Treatise on Analysis
- Author: Jean Dieudonné
- Original title: Élements d'analyse
- Language: French
- Subject: Mathematical analysis

= Treatise on Analysis =

Treatise on Analysis is a translation by Ian G. Macdonald of the nine-volume work Éléments d'analyse on mathematical analysis by Jean Dieudonné, and is an expansion of his textbook Foundations of Modern Analysis. It is a successor to the various Cours d'Analyse by Augustin-Louis Cauchy, Camille Jordan, and Édouard Goursat.
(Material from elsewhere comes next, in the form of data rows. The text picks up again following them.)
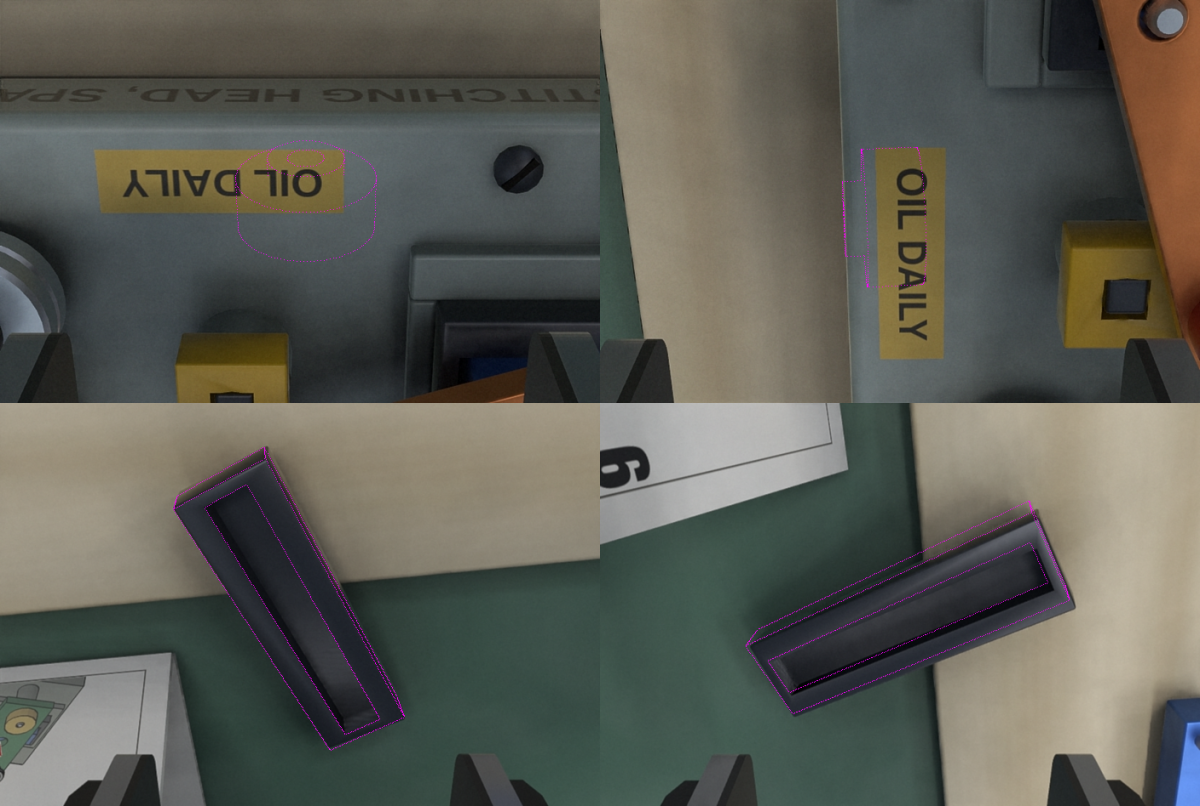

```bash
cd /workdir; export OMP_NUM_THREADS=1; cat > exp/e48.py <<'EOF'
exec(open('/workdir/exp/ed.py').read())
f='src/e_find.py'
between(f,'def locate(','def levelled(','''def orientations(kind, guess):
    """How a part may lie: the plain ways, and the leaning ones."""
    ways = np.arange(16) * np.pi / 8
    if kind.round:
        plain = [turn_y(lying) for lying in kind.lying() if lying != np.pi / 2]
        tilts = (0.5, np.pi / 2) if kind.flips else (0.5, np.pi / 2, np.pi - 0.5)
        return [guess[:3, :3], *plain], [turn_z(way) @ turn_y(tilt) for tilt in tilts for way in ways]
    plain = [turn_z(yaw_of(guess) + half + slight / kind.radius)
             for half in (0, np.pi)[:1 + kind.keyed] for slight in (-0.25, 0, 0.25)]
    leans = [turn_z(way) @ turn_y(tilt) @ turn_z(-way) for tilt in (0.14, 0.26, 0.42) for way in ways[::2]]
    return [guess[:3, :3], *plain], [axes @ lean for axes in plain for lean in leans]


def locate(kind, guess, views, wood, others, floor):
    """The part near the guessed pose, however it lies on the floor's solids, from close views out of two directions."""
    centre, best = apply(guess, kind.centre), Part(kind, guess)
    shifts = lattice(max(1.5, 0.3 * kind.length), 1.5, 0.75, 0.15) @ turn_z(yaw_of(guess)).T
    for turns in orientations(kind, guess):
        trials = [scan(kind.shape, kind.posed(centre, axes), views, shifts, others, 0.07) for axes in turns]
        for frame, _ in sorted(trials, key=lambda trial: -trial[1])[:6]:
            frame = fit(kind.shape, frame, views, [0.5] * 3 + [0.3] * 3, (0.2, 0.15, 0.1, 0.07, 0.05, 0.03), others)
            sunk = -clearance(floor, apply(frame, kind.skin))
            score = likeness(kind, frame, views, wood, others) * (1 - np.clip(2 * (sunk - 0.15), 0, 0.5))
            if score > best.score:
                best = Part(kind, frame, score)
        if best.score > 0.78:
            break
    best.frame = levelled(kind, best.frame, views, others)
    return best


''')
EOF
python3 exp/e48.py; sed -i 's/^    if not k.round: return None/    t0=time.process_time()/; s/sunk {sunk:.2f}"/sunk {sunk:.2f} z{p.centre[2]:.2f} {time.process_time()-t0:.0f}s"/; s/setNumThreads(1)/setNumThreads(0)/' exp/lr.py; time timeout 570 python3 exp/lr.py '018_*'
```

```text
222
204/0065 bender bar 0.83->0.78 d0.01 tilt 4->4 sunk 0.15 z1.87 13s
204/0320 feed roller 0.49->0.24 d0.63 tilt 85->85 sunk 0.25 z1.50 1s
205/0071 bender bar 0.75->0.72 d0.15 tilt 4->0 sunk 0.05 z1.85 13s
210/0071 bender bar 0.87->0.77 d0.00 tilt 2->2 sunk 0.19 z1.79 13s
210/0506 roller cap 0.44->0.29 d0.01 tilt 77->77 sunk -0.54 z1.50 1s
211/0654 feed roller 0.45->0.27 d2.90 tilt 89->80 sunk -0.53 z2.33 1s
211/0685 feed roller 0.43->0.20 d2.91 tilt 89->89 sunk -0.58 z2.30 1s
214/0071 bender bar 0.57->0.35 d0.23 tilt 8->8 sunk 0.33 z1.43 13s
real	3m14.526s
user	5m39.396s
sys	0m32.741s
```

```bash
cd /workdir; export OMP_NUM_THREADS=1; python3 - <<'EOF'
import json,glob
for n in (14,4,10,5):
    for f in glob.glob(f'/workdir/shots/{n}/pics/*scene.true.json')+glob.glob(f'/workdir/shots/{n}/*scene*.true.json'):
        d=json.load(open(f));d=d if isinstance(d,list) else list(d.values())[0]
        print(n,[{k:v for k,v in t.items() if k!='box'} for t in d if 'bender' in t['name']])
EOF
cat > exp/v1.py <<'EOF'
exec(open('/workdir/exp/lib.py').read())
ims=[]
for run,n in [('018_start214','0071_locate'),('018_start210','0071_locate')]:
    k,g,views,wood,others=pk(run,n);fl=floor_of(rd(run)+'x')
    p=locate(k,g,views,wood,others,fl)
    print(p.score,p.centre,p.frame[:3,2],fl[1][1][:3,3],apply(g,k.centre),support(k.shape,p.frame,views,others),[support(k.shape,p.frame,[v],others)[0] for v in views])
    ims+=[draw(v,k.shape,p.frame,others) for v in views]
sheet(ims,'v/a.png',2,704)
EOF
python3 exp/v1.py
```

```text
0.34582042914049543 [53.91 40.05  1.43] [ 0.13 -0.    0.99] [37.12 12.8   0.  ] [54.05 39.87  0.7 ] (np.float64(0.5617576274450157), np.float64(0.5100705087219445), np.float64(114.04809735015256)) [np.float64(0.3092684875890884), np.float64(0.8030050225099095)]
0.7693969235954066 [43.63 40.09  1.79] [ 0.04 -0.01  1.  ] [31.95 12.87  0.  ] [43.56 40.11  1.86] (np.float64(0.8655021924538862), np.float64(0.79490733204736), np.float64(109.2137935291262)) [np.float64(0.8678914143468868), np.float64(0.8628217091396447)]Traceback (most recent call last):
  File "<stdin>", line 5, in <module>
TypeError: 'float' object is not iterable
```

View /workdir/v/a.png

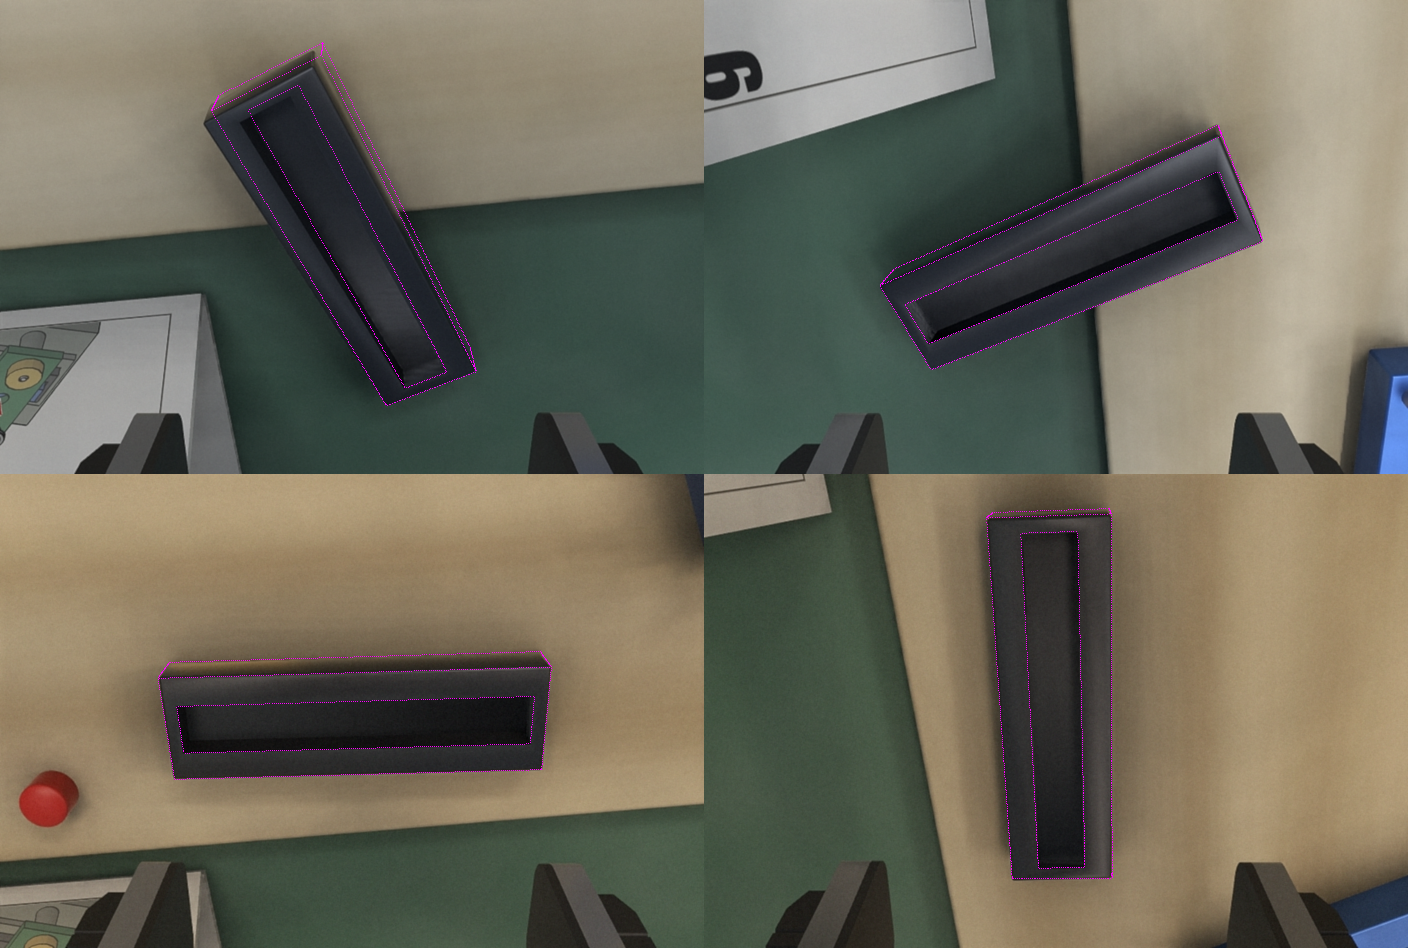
==Contents and publication history==
===Volume I===

The first volume was originally a stand-alone graduate textbook with a different title. It was first written in English and later translated into French, unlike the other volumes which were first written in French. It has been republished several times and is much more common than the later volumes of the series.

The contents include
- Chapter I: Sets
- Chapter II Real numbers
- Chapter III Metric spaces
- Chapter IV The real line
- Chapter V Normed spaces
- Chapter VI Hilbert spaces
- Chapter VII Spaces of continuous functions
- Chapter VIII Differential calculus (This uses the Cauchy integral rather than the more common Riemann integral of functions.)
- Chapter IX Analytic functions (of a complex variable)
- Chapter X Existence theorems (for ordinary differential equations)
- Chapter XI Elementary spectral theory
- Dieudonné, J. (1960). "Foundations of modern analysis"
- Dieudonné, J. (1963). "Éléments d'analyse. Tome I: Fondements de l'analyse moderne"
- Dieudonné, J. (1968). "Éléments d'analyse. Tome I: Fondements de l'analyse moderne"
- Dieudonné, J. (1969). "Foundations of modern analysis."

===Volume II===
The second volume includes
- Chapter XII Topology and topological algebra
- Chapter XIII Integration
- Chapter XIV Integration in locally compact groups
- Chapter XV Normed algebras and spectral theory
- Dieudonné, J. (1968). "Éléments d'analyse. Tome II: Chapitres XII à XV"
- Dieudonné, J. (1970). "Treatise on analysis. Vol. II"
- Dieudonné, J. (1976). "Treatise on analysis. Vol. II"

===Volume III===
The third volume includes chapter XVI on differential manifolds and chapter XVII on distributions and differential operators.

===Volume IV===
The fourth volume includes
- Chapter XVIII Differential systems
- Chapter XIX Lie groups
- Chapter XX Riemannian geometry

===Volume V===
Volume V consists of chapter XXI on compact Lie groups.

===Volume VI===
Volume VI consists of chapter XXII on harmonic analysis (mostly on locally compact groups)

===Volume VII===
Volume VII consists of the first part of chapter XXIII on linear functional equations. This chapter is considerably more advanced than most of the other chapters.

===Volume VIII===
Volume VIII consists of the second part of chapter XXIII on linear functional equations.

===Volume IX===

Volume IX contains chapter XXIV on elementary differential topology. Unlike the earlier volumes there is no English translation of it.

- Dieudonné, J. (1982). "Éléments d'analyse. Tome IX. Chapitre XXIV"

===Volume X===

Dieudonne planned a final volume containing chapter XXV on nonlinear problems, but this was never published.